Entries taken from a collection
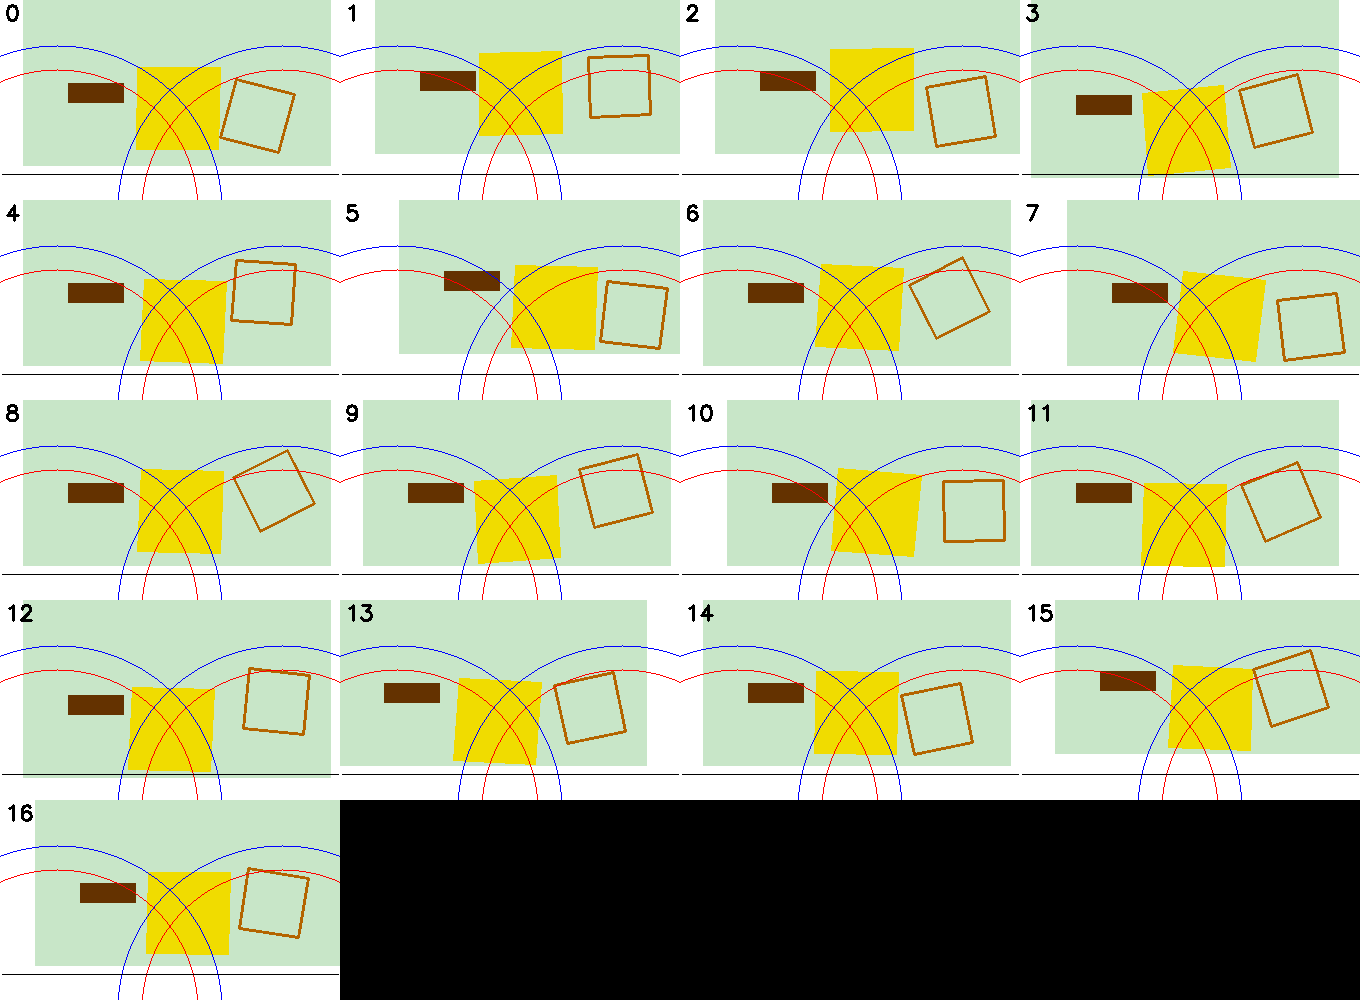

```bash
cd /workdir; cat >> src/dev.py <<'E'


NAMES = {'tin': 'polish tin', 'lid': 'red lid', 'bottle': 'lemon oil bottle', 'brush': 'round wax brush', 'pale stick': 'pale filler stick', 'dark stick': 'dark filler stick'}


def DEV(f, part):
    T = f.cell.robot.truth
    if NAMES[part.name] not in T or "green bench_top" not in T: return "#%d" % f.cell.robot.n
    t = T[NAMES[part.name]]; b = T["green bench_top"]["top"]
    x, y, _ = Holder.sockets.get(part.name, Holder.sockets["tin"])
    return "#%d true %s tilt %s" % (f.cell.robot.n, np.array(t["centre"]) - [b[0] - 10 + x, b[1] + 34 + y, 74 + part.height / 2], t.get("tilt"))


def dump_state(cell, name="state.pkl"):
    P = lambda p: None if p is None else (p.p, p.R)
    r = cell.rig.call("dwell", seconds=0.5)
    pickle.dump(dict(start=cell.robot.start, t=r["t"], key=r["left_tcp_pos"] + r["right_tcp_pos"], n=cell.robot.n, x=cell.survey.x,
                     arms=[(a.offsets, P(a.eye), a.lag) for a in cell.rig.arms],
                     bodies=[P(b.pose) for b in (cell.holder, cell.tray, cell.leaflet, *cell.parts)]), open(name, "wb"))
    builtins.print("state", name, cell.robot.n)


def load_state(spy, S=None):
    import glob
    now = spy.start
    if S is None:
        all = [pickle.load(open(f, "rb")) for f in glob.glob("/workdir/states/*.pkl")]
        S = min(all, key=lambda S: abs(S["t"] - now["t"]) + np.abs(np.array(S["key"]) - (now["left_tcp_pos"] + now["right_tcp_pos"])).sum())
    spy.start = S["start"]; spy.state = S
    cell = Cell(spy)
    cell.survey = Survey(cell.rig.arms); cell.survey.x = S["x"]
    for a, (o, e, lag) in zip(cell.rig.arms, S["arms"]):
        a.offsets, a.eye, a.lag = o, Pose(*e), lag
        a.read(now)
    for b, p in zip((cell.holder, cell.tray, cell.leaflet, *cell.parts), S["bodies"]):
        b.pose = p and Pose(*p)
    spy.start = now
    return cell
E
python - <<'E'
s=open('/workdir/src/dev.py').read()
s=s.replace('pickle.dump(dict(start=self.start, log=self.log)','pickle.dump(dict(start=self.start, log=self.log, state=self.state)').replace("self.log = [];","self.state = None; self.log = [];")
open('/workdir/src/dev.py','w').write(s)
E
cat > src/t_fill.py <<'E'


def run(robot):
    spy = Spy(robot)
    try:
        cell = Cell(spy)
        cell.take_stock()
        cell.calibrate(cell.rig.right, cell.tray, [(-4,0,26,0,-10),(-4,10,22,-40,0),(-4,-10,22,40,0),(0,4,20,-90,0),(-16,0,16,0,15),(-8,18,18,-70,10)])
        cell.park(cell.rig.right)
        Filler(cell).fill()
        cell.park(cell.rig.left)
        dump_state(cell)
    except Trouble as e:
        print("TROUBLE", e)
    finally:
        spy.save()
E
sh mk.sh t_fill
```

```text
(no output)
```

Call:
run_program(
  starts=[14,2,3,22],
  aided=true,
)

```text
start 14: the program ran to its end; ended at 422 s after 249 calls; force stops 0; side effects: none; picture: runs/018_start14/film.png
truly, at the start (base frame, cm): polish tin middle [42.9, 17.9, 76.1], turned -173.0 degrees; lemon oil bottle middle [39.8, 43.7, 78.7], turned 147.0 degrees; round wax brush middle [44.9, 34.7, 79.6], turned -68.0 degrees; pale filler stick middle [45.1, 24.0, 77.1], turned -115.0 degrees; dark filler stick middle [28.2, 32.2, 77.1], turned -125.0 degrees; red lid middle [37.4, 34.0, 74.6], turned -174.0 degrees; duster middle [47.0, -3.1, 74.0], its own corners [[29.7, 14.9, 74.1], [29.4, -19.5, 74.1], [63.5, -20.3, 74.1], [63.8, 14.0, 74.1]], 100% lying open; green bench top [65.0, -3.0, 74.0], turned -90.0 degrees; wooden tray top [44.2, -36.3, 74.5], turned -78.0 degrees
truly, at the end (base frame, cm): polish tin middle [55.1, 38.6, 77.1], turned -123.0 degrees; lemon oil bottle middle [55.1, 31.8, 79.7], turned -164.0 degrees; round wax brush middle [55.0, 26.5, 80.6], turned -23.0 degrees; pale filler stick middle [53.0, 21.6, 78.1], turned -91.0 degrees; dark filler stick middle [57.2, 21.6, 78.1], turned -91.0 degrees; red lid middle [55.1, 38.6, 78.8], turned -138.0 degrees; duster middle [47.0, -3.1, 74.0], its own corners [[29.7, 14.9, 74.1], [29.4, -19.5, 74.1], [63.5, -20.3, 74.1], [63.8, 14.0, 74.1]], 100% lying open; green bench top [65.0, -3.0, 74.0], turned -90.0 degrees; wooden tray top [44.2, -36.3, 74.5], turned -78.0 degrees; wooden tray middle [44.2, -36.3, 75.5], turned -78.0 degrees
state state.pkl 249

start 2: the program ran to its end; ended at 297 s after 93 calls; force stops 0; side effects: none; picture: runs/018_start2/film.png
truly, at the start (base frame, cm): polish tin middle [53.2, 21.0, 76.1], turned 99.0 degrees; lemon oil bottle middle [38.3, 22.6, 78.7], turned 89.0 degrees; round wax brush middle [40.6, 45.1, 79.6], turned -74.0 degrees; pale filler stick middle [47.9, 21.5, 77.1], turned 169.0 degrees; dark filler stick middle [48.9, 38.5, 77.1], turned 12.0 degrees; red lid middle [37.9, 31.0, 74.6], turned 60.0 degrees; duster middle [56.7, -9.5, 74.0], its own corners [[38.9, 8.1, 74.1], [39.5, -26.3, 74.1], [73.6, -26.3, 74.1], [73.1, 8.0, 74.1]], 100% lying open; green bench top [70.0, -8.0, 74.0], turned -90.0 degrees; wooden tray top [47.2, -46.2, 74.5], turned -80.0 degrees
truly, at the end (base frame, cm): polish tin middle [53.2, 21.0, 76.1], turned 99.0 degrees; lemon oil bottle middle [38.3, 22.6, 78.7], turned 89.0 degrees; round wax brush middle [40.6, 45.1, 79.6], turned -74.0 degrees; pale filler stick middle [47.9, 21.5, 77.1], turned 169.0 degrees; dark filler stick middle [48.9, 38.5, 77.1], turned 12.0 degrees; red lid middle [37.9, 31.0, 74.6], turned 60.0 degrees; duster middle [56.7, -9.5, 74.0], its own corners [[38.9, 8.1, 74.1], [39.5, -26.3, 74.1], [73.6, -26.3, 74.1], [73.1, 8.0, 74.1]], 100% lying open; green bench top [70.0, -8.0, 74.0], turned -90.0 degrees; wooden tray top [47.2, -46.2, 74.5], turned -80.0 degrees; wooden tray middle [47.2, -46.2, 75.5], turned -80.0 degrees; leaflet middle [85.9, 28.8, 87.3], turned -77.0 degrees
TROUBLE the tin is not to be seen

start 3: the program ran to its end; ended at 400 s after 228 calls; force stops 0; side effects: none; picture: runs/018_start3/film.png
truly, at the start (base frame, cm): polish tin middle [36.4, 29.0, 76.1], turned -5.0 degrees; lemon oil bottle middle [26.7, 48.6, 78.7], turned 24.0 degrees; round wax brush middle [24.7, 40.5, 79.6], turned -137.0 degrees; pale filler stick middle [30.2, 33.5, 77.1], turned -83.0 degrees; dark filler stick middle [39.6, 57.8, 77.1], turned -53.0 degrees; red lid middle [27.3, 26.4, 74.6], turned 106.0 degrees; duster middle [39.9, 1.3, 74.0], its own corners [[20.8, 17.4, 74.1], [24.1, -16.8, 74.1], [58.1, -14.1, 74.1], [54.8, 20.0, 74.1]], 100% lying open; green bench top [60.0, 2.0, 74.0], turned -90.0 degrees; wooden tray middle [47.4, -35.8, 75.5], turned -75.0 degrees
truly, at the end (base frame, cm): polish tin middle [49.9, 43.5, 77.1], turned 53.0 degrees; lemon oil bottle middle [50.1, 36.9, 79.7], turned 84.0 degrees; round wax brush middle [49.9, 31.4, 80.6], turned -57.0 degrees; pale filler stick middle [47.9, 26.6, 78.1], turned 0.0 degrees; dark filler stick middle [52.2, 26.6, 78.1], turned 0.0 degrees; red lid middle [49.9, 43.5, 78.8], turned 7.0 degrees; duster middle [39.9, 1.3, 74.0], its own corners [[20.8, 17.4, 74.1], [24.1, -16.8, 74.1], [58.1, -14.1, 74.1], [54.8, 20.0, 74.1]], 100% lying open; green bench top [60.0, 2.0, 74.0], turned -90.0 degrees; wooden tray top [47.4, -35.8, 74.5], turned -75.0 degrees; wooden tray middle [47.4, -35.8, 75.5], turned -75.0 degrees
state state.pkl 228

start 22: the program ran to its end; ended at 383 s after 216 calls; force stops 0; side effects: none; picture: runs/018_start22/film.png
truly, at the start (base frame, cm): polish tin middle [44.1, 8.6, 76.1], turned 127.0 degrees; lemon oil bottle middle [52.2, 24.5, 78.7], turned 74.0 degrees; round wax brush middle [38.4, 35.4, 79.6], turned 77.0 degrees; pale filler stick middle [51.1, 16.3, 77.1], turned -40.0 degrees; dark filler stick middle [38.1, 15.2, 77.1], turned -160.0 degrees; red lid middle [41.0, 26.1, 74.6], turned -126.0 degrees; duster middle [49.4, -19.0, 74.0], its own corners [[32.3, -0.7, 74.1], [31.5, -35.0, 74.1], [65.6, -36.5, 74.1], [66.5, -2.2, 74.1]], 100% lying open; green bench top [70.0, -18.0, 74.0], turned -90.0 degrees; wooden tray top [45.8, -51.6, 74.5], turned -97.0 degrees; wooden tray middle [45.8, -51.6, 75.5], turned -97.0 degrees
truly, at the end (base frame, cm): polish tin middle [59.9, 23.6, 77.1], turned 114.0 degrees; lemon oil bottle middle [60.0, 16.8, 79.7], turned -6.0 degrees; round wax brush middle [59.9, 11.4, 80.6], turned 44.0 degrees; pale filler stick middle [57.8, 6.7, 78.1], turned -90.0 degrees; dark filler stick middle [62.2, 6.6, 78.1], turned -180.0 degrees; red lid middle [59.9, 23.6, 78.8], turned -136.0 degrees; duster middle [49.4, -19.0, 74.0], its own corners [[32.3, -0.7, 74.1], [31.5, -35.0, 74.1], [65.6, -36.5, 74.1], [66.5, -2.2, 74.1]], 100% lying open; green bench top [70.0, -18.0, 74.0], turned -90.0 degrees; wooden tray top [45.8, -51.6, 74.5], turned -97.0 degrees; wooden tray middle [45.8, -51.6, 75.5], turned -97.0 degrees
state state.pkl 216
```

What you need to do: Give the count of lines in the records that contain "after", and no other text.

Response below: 4